Should I drop or keep catch-all results before sending?

Last updated May 19, 2026Best practices

A catch_all result means the receiving domain accepts mail for every address it is offered, valid or not. Valid Email Checker cannot prove a specific catch-all address is real without sending a test message (which we will not do, since it would be a deliverability risk in itself). The decision to keep or drop comes down to who the audience is and what the cost of a bad bounce looks like for the campaign.

Keep catch-all when...

  • You're sending to a warm B2B audience where the recipient gave you their work address in person, at a conference, or through a paid platform. The catch-all is almost certainly a legitimate corporate mailbox, and dropping it removes real recipients.
  • The domain is one you trust from past experience. Some Fortune 500 companies and most consulting firms run catch-all SMTP. Sending to verified-employee addresses at those domains is normal.
  • The campaign is a transactional or follow-up message to someone who explicitly requested it (order confirmation, demo follow-up). Bounce rate on these is moot since you would be sending anyway.

Drop catch-all when...

  • You're running cold outreach to a purchased or scraped list. Catch-all bounce rates can hit 30 to 50% on cold lists because the address might be a guess that no real human reads.
  • Sender reputation is already shaky. If your domain is rebuilding deliverability after a previous bounce-rate incident, every percentage point of bounce matters. Drop catch-all for the recovery period.
  • You're sending a B2C consumer marketing campaign. Most consumer mail providers (Gmail, Yahoo, Outlook.com) are not catch-all. A catch-all in a B2C list is unusual and probably worth investigating before sending.

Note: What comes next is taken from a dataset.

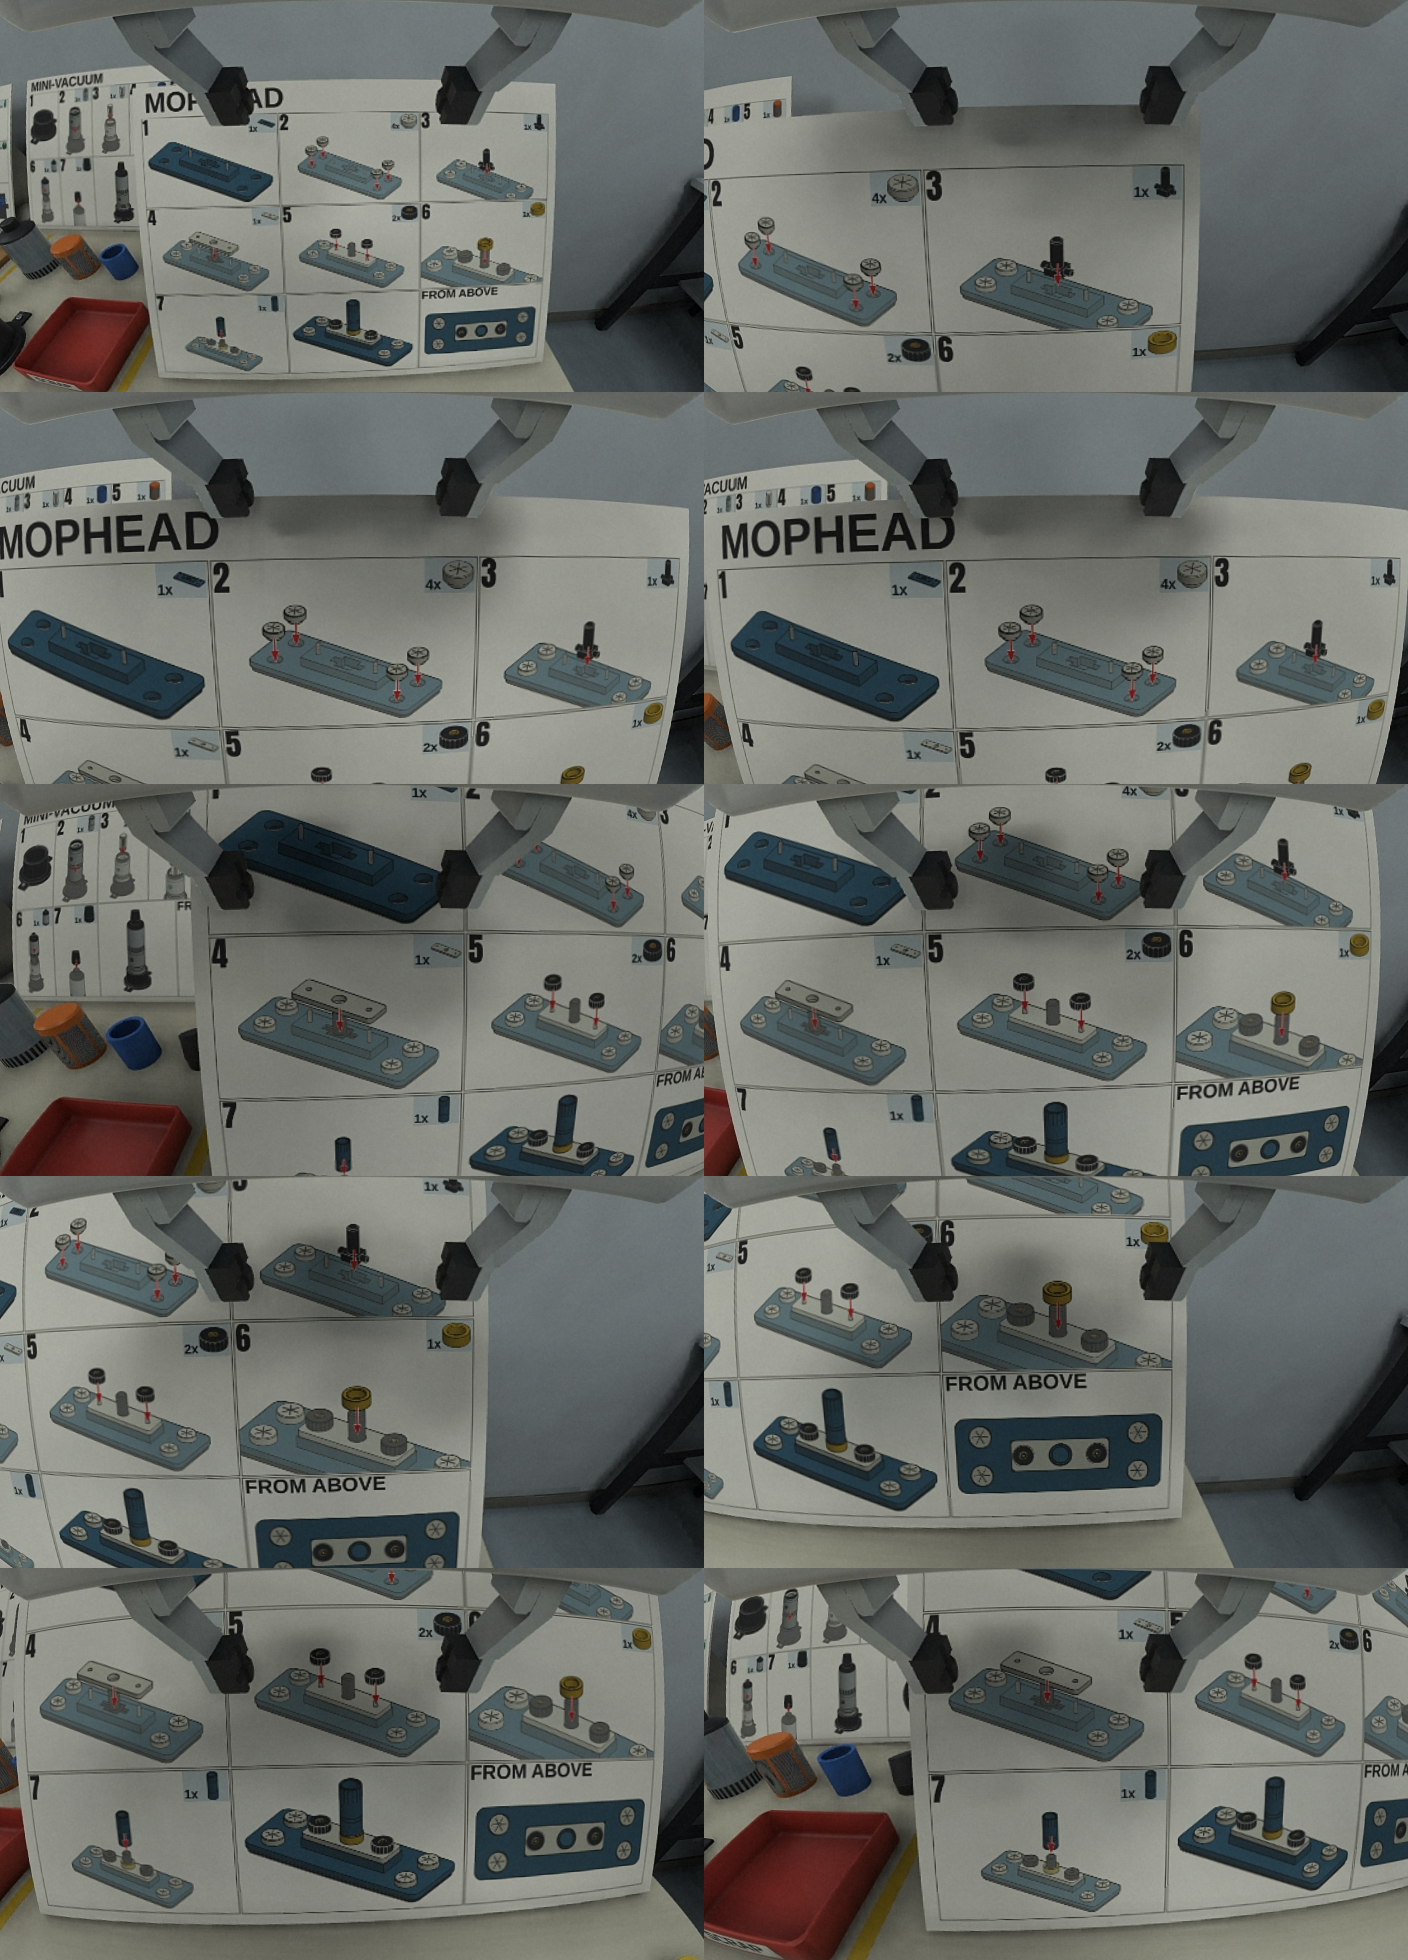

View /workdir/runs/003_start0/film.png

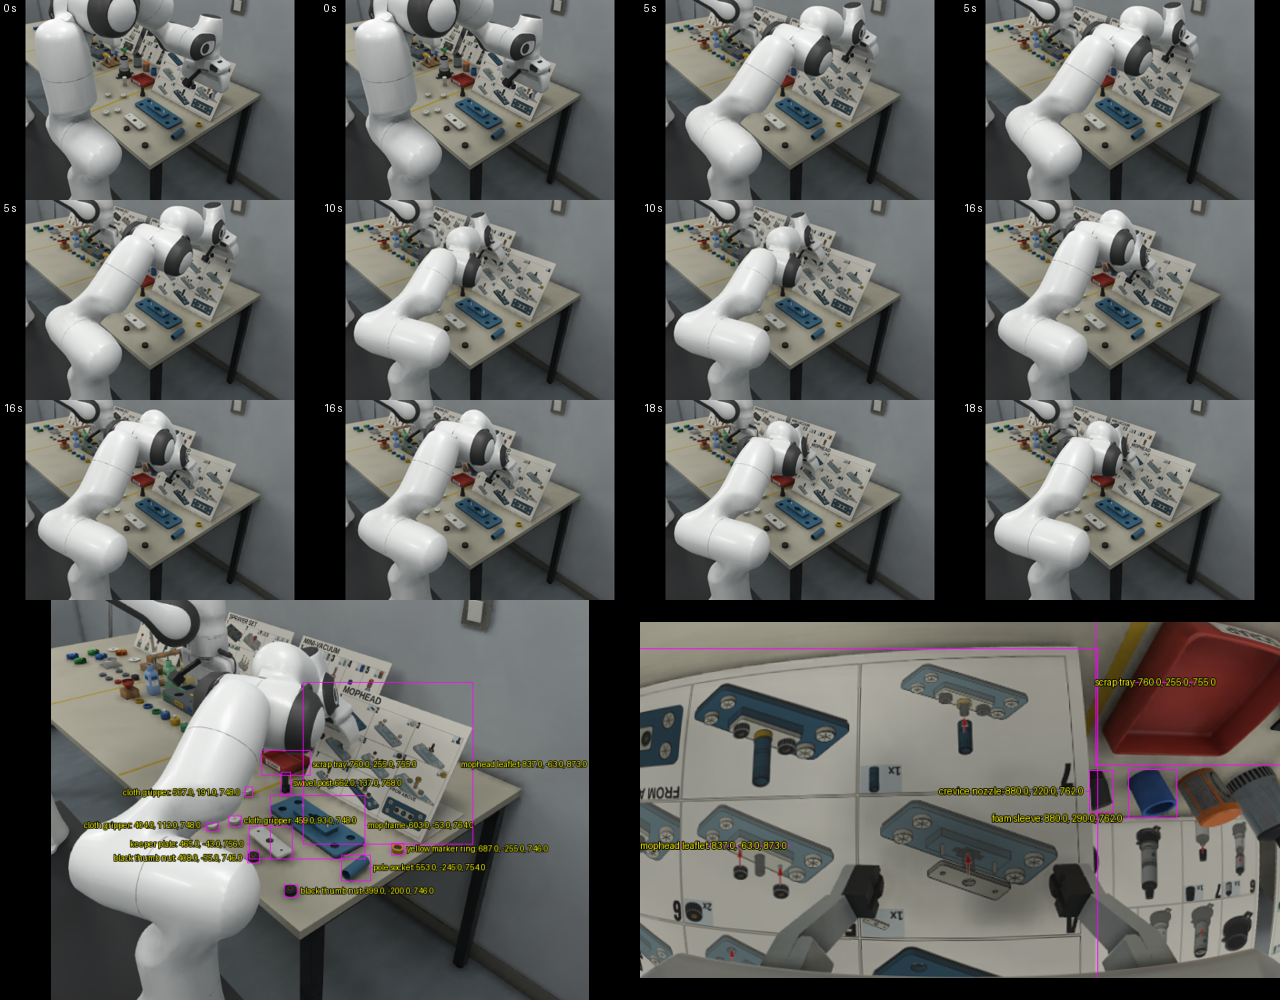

The compromise: isolate catch-all in a separate send

A common pattern is to put catch-all addresses in their own segment and send to them on a separate schedule with tight monitoring. If bounce rate on that segment goes over your threshold, suppress automatically. Most ESPs let you trigger suppression rules per-segment, and this keeps the safe segment from inheriting any deliverability damage if the catch-all batch goes badly.

Expected bounce-rate numbers

From the data we see across customers running Valid Email Checker pre-campaign:

AudienceCatch-all bounce rate
Warm B2B (your own form signups)5 to 10%
Lukewarm B2B (downloaded list members)10 to 20%
Cold B2B (purchased lists)25 to 50%
Consumer (any source)Highly variable, treat with caution

For the deep mechanics on how the engine detects catch-all in the first place, read how does VEC detect catch-all domains in real-time and the long-form catch-all emails complete guide.

Spamtraps hide in catch-all
Some spam-trap operators run catch-all domains intentionally — every address resolves and looks deliverable. The only protection is to not send blind to catch-all domains you do not know. Drop, or warm up the recipient through some other channel first.